Bush wins changes in Medicare benefits

Jeanne Lenzer
PMCID: PMC1126891

After a bitter legislative fight, the US Congress passed a $395 billion revision of Medicare, the health insurance programme for elderly people, which will come into effect in 2006.

The Medicare Drug Benefit bill institutes far-reaching revisions of the popular programme created in 1965. The addition of outpatient prescription drug benefits attracted support from many quarters. But the bill's inclusion of privatisation schemes created a bitter divide with critics charging that the bill is the first step toward the dismantling of Medicare.

President George Bush's administration supported the bill saying its provisions encouraging privatisation create competition that will keep costs down and give elderly people a better range of choices.

Soaring drug costs fuelled the battle over changes in Medicare. Drug prices in the United States, often four to 10 times higher than in Canada and Europe, triggered a movement to legalise the reimportation of drugs. But the new Medicare drug plan prohibits both drug reimportation and price negotiations by Medicare.
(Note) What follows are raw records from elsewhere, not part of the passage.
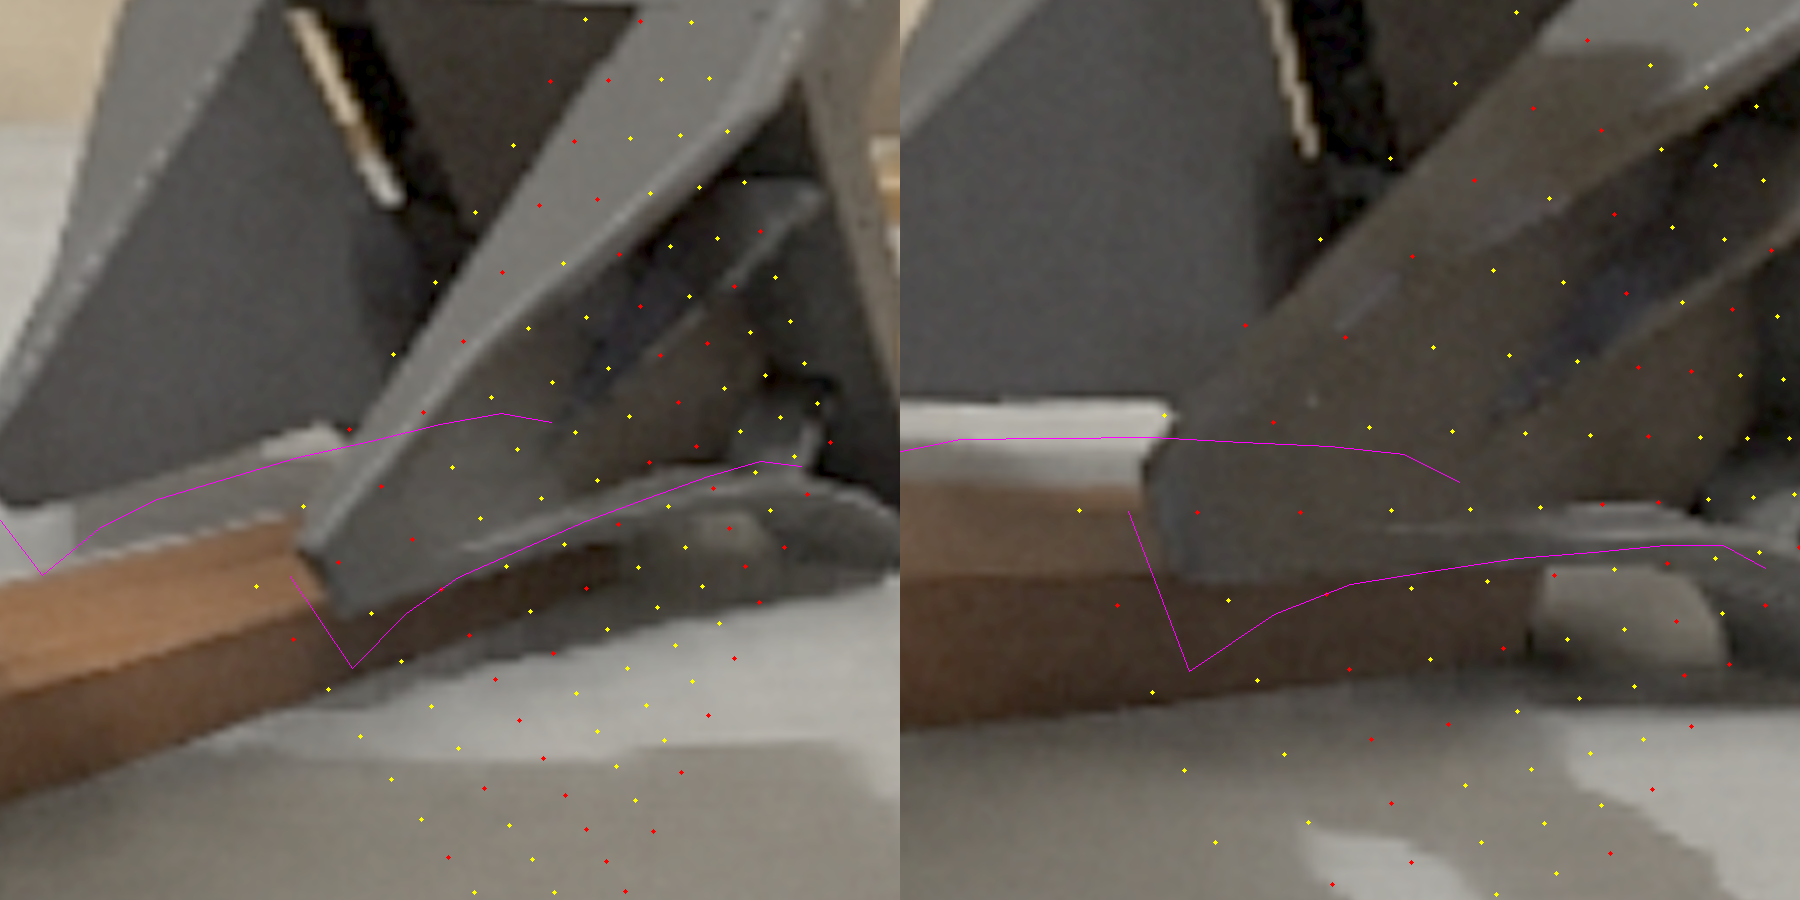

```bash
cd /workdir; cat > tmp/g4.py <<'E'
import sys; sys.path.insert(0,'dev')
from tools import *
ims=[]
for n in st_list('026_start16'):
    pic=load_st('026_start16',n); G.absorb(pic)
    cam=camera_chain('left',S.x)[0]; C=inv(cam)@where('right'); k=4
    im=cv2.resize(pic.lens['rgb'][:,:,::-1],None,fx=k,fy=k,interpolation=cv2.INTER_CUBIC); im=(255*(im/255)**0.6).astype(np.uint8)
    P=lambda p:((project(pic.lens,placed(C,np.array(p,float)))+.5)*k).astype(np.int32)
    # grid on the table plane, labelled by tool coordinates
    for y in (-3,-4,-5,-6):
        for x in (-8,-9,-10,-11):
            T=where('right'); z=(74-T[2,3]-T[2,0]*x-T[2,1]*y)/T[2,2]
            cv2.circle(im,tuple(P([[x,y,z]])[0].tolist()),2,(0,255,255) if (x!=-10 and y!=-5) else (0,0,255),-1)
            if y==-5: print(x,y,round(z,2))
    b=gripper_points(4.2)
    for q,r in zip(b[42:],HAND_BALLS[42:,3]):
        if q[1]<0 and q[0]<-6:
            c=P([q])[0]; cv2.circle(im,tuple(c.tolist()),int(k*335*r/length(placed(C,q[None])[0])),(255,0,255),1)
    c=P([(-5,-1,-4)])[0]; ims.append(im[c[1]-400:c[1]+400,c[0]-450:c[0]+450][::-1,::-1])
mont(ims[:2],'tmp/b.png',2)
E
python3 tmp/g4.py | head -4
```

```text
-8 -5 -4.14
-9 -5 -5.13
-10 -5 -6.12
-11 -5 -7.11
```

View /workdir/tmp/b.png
"[This bill] is a sweetheart deal to hand over huge amounts of money to the insurance and drug industries," says Steffie Woolhandler, associate professor of medicine at Harvard Medical School.

Thomas Scully, administrator of the Centers for Medicare and Medicaid Services (CMS), an agency that administers the federal health insurance schemes, rejected the idea of price negotiations with drug companies, saying it would amount to "price fixing.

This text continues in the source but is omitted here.